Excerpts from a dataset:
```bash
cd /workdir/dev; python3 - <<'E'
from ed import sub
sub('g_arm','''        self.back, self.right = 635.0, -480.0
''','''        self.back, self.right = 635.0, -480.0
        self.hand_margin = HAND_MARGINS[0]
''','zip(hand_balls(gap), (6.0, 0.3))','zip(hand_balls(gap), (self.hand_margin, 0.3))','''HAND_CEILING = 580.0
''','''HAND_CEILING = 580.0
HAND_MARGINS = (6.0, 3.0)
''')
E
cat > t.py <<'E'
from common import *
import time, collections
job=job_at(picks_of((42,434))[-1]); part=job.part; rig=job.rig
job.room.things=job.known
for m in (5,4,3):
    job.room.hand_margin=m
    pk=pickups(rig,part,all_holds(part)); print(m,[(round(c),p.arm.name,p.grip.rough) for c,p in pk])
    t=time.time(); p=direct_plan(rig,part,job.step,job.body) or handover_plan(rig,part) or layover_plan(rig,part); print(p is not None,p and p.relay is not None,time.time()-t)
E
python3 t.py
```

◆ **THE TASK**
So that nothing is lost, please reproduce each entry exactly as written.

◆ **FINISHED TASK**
```bash
cd /workdir/dev; python3 - <<'E'
from ed import sub
sub('g_arm','''        self.back, self.right = 635.0, -480.0
''','''        self.back, self.right = 635.0, -480.0
        self.hand_margin = HAND_MARGINS[0]
''','zip(hand_balls(gap), (6.0, 0.3))','zip(hand_balls(gap), (self.hand_margin, 0.3))','''HAND_CEILING = 580.0
''','''HAND_CEILING = 580.0
HAND_MARGINS = (6.0, 3.0)
''')
E
cat > t.py <<'E'
from common import *
import time, collections
job=job_at(picks_of((42,434))[-1]); part=job.part; rig=job.rig
job.room.things=job.known
for m in (5,4,3):
    job.room.hand_margin=m
    pk=pickups(rig,part,all_holds(part)); print(m,[(round(c),p.arm.name,p.grip.rough) for c,p in pk])
    t=time.time(); p=direct_plan(rig,part,job.step,job.body) or handover_plan(rig,part) or layover_plan(rig,part); print(p is not None,p and p.relay is not None,time.time()-t)
E
python3 t.py
```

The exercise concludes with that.